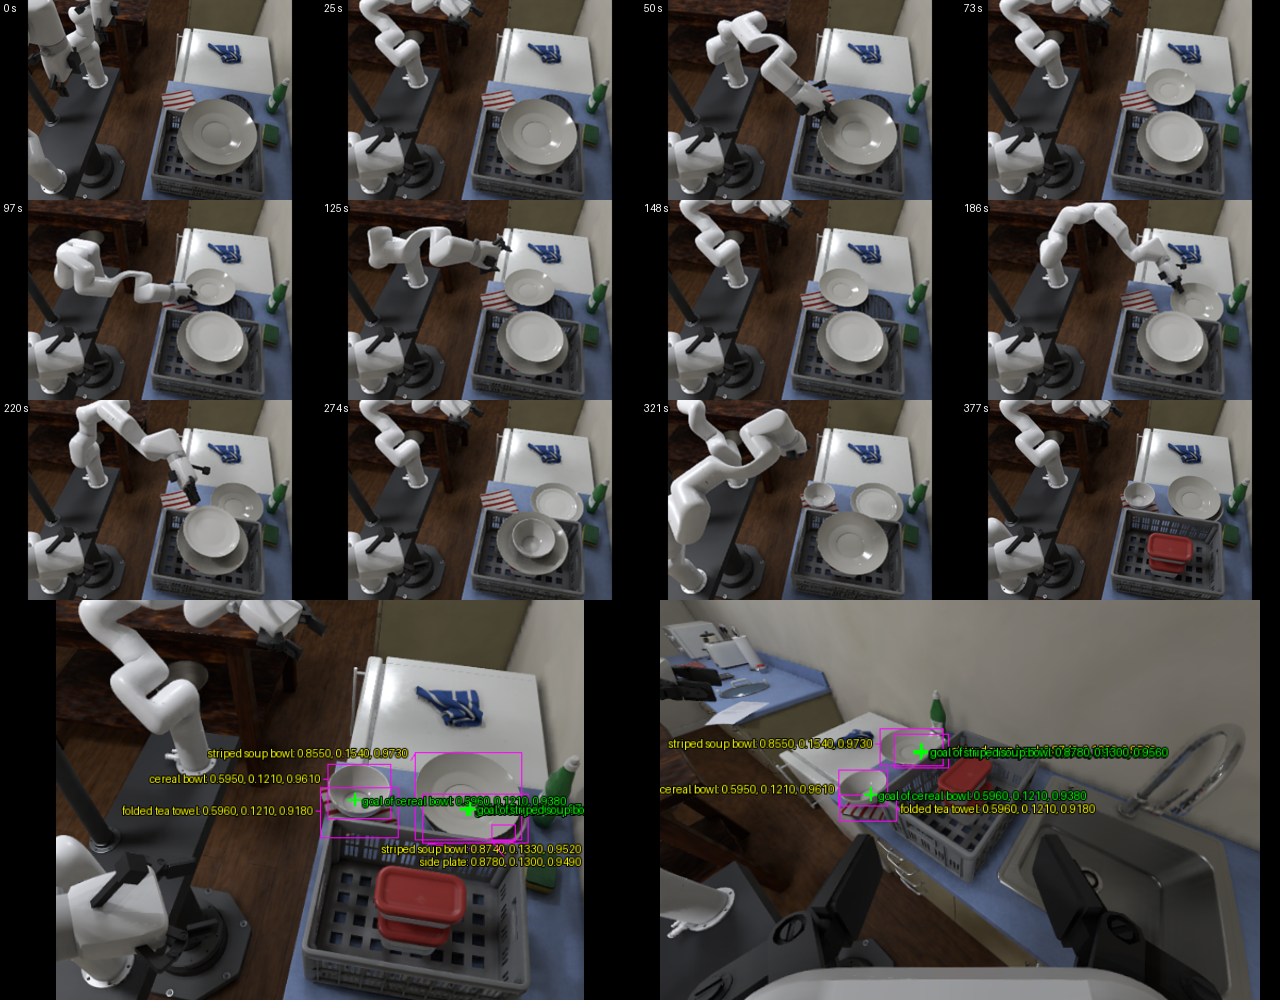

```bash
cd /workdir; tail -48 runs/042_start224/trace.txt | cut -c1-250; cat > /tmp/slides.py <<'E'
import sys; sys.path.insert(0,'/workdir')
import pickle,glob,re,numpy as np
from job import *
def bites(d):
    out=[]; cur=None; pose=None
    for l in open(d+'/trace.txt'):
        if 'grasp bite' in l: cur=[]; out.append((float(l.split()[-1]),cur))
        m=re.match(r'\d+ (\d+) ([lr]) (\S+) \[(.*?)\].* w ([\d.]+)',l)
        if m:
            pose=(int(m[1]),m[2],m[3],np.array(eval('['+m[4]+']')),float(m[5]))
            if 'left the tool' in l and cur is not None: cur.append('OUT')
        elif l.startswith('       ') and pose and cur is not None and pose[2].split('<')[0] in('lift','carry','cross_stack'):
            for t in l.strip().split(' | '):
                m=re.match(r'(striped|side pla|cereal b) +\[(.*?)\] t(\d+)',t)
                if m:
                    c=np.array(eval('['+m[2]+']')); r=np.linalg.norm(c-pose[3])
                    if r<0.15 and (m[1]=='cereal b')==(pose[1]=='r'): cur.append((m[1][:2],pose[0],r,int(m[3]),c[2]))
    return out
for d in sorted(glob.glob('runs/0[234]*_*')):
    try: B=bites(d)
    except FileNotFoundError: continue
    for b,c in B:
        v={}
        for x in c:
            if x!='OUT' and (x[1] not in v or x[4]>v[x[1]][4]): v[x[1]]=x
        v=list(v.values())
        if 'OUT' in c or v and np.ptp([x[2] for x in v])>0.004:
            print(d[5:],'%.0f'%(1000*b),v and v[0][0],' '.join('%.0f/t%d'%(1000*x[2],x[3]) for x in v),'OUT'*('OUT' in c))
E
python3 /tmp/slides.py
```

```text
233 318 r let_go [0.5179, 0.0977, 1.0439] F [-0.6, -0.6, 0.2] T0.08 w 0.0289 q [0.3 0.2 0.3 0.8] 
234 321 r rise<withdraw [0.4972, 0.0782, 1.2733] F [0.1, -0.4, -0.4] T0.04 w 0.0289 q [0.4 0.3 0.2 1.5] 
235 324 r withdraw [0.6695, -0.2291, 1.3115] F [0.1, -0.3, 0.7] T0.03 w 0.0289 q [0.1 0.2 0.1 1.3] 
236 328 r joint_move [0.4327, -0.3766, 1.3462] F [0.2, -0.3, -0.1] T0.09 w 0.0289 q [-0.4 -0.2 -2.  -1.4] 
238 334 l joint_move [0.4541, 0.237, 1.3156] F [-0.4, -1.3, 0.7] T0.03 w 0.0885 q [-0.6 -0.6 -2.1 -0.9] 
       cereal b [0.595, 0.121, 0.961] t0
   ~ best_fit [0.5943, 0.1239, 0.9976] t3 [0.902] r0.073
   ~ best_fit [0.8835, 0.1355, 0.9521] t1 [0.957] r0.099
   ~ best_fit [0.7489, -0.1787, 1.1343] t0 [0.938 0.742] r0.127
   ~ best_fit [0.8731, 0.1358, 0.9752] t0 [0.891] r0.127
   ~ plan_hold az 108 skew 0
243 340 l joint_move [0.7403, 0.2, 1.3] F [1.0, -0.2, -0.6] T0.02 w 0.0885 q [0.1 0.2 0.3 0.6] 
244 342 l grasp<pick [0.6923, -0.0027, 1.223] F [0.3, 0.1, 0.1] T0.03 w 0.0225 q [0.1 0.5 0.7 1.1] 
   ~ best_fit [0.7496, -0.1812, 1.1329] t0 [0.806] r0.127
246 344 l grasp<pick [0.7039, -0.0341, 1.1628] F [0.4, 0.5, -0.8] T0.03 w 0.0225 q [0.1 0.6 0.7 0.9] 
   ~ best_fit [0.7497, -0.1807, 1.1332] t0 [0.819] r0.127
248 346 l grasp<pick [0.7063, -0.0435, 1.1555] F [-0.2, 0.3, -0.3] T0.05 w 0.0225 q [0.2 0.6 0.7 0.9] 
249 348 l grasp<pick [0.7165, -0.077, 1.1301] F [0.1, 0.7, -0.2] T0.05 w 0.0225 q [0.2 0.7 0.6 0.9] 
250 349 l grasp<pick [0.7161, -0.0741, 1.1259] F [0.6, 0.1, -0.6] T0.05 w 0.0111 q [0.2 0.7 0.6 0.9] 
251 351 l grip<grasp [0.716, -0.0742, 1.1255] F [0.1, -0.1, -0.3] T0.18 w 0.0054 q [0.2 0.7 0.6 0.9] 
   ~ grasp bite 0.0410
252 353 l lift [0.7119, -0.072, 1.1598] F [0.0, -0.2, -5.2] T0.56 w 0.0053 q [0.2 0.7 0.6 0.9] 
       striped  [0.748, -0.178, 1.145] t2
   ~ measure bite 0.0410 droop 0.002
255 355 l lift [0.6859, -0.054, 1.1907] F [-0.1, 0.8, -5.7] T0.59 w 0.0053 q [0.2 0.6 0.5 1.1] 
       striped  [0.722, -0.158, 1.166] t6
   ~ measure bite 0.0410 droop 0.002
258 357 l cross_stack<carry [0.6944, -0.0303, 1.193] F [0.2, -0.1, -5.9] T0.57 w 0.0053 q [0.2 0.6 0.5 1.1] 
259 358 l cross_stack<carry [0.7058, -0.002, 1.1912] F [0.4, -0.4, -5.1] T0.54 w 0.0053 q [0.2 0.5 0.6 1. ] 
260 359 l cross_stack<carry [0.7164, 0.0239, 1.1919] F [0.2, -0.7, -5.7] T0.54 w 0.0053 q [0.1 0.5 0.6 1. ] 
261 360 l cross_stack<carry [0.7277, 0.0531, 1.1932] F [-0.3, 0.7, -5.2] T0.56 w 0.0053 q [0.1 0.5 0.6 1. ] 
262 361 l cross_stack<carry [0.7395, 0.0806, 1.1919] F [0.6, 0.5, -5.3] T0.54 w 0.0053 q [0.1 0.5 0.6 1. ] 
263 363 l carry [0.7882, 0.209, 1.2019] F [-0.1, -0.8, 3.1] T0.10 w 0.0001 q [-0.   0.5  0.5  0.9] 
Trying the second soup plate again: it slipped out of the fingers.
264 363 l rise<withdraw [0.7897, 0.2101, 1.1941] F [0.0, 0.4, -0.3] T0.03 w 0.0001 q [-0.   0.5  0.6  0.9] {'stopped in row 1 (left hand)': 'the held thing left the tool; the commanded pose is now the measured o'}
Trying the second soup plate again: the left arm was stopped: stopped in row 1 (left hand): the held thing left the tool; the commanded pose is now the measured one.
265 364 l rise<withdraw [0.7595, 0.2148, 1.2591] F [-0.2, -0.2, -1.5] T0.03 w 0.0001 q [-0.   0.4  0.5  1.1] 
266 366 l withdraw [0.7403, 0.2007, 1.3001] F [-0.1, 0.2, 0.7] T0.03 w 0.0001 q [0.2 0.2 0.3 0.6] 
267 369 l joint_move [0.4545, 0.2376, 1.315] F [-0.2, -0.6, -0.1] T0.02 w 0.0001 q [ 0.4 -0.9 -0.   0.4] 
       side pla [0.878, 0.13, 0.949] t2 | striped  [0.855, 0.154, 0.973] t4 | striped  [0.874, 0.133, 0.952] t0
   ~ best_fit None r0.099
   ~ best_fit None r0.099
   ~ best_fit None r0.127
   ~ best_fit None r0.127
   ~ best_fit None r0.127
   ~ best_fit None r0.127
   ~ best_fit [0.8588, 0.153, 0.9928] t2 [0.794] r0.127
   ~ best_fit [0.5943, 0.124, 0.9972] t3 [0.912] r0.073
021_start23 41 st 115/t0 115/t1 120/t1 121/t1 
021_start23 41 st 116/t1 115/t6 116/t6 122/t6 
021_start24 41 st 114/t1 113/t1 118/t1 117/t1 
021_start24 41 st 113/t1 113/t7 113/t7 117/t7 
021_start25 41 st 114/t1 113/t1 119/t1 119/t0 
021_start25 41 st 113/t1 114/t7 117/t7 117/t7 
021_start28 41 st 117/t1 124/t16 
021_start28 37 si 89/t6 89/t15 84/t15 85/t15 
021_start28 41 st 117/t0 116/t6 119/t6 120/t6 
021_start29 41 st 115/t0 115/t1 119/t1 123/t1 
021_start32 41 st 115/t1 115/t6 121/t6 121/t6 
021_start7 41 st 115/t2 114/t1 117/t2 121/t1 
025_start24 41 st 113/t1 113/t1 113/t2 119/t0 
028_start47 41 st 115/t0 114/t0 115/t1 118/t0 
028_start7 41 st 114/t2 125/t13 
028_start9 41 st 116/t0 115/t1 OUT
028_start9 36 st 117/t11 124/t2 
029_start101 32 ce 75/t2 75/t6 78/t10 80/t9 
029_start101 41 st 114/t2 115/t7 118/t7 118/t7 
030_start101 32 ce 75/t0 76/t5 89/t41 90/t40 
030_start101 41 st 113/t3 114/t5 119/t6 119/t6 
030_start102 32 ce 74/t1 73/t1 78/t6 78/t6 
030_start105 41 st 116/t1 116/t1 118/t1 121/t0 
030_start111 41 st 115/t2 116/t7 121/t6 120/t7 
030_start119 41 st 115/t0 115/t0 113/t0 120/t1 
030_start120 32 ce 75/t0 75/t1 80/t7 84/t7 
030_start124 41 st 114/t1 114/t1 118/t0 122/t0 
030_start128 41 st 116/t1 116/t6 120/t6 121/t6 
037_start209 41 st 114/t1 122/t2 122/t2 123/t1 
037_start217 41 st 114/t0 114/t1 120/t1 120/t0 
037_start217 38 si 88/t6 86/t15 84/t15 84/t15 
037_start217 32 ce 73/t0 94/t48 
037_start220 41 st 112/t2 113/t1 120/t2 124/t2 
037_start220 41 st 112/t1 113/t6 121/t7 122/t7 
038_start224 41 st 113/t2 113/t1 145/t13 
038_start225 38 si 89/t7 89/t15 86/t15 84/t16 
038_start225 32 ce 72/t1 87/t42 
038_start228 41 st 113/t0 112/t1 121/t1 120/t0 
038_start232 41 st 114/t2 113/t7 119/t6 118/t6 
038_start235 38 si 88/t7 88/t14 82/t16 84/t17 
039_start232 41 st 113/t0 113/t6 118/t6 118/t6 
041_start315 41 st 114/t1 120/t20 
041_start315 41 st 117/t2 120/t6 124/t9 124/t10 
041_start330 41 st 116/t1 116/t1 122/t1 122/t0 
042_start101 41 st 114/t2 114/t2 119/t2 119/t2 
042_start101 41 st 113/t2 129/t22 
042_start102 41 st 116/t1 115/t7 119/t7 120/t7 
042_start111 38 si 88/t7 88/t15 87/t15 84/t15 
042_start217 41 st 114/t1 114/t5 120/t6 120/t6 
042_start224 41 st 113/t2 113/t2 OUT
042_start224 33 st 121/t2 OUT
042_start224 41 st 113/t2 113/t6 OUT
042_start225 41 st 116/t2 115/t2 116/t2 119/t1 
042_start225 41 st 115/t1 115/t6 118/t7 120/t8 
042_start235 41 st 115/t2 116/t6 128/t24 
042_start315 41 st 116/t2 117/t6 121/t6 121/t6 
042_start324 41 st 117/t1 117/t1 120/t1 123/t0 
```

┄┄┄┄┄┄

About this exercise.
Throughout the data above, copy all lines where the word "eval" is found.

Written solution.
            pose=(int(m[1]),m[2],m[3],np.array(eval('['+m[4]+']')),float(m[5]))
                    c=np.array(eval('['+m[2]+']')); r=np.linalg.norm(c-pose[3])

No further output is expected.